CHAPTER 12
Holt vanished into the caves and Elise knew they had lost this skirmish. She stopped first, her breath fire in her chest, her skirts damp and heavy with salt. The wind tugged at her hood, loosening a strand of hair that whipped against her cheek. Mr. Leigh halted a pace behind her, close enough that she could feel his presence. As ever, he seemed contained, watchful and controlled.
“Well,” she said, without turning, “that answers nothing.”
“No,” he replied quietly, “but it confirms something.”
She glanced back at him. The moonlight caught the planes of his face, intent, thoughtful and infuriatingly calm, as though he had expected this outcome all along.
“You followed him,” she said, “as I did.”
“Yes.”
“And yet you are unperturbed that he escaped.” She stated the words as fact.
“Holt was never meant to be caught tonight.”
She let out a short, humourless breath. “Then what was the purpose of following him?”
“To see who he spoke with,” he said, “where he went and—” He hesitated a fraction. “—who else might be watching.”

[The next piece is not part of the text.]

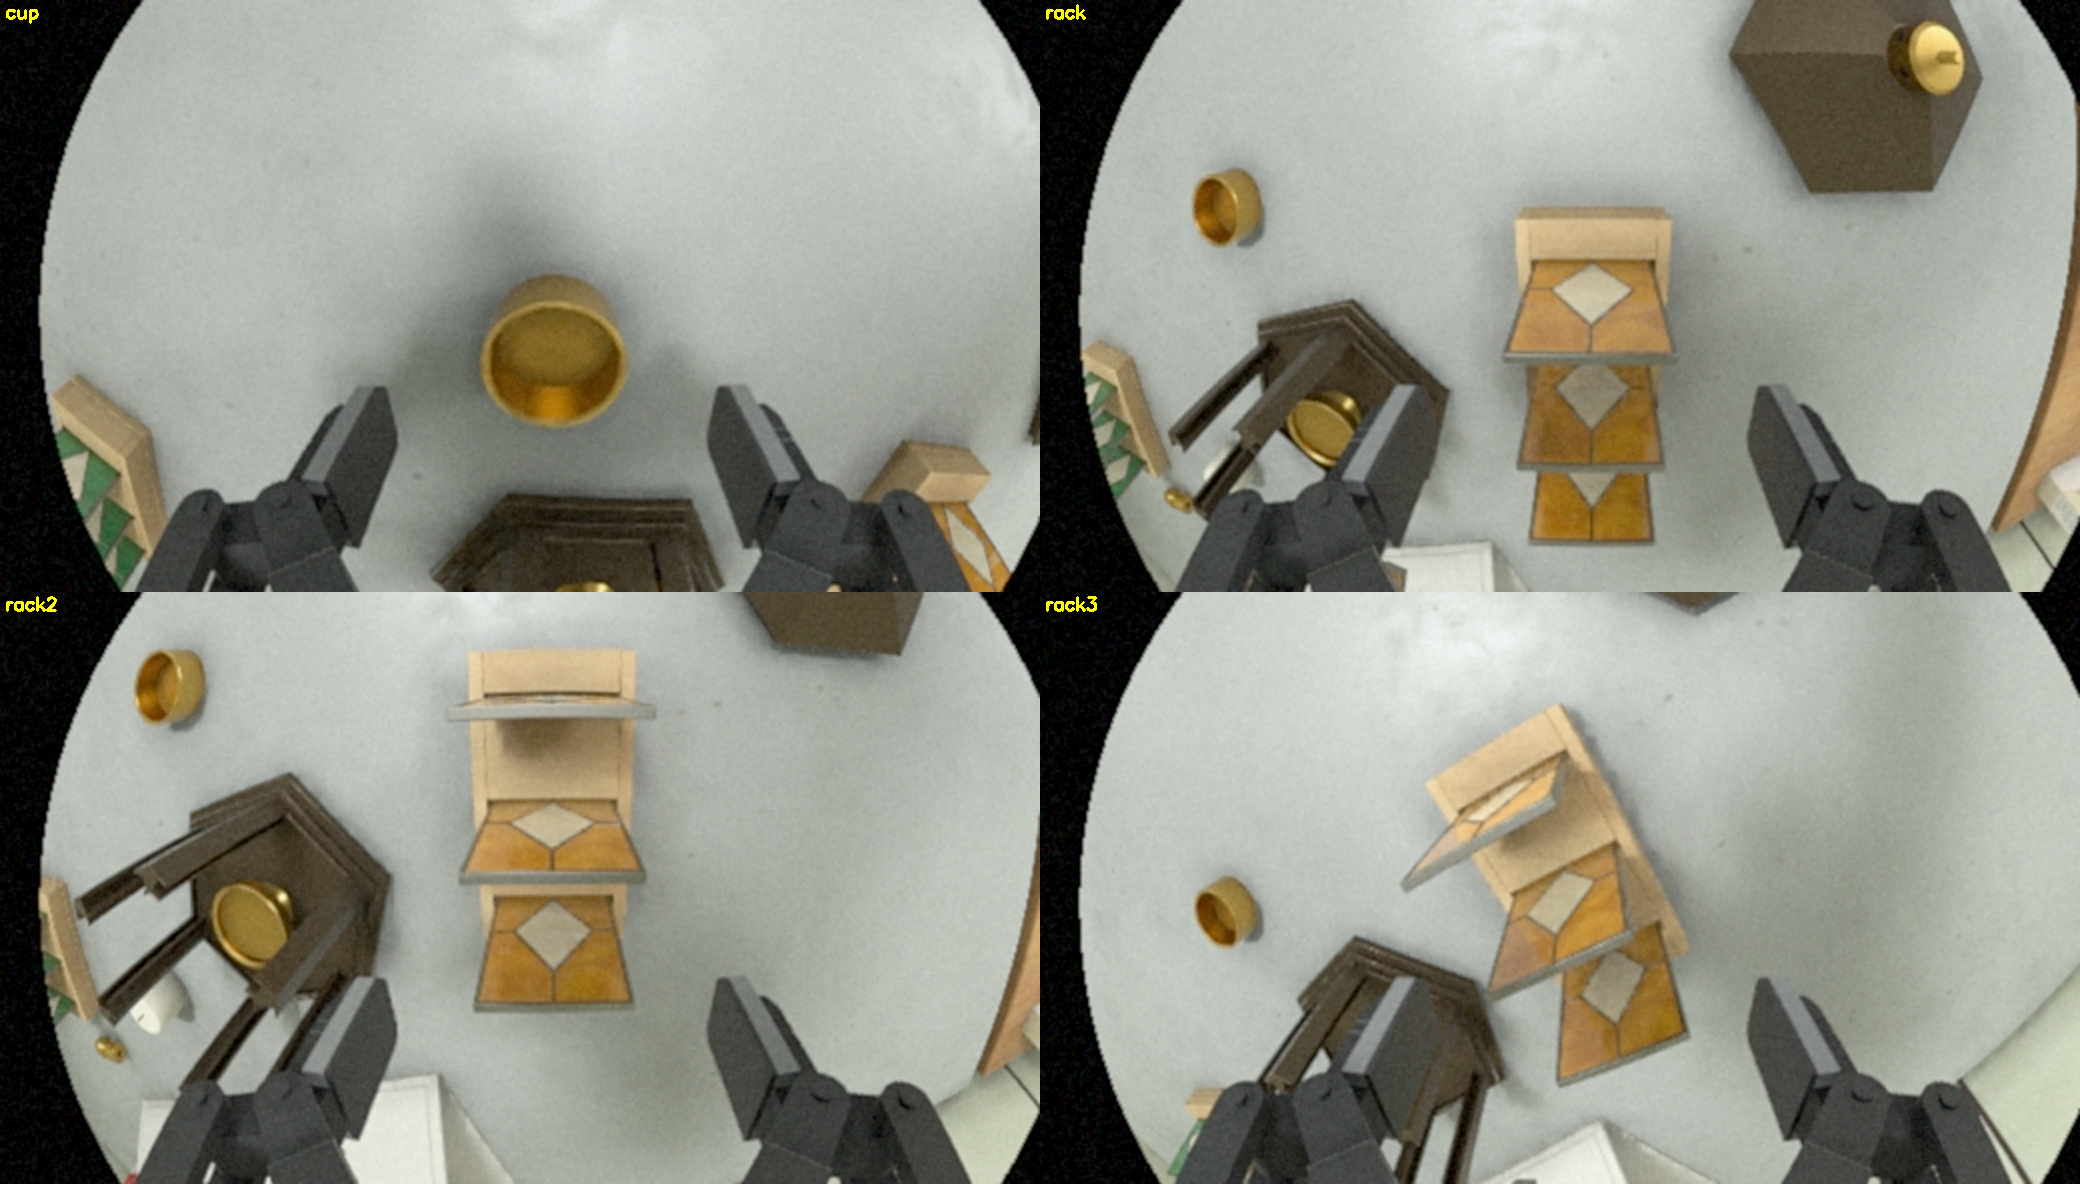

That pricked her nerves. Elise straightened. “You believe there were others?”
“I would stake my life on it,” he said simply.
They began walking back toward the headland together, the path narrow and uneven beneath their feet. Waves splashed against the rocks below, the tide swollen. Above them, the sky had cleared to a hard scatter of stars, cold and distant.
Elise drew her cloak closer about her. Her thoughts were racing now—not with fear, but with calculation.
“You recognized me,” she said abruptly.
He did not deny it. “Your disguise was… determined.”
She pursed her lips. “I did not ask for critique.”
“No,” he said mildly. “You asked for honesty.”
She shot him a look. “Did I?”
“You ask many things without voicing them,” he replied.
That gave her pause. She did not like being read so easily.
“And yet,” she said, “you said nothing.”
“You were disguised for a reason,” he said. “Acknowledging you would have put you at risk.”
“That is thoughtful and perceptive of you.”
He inclined his head with a slight upturn of his lips.
She almost smiled—almost—but suspicion returned at once, more acute than before.
“You were not at the tavern by chance,” she said.
“No.”
“Did you follow me there?”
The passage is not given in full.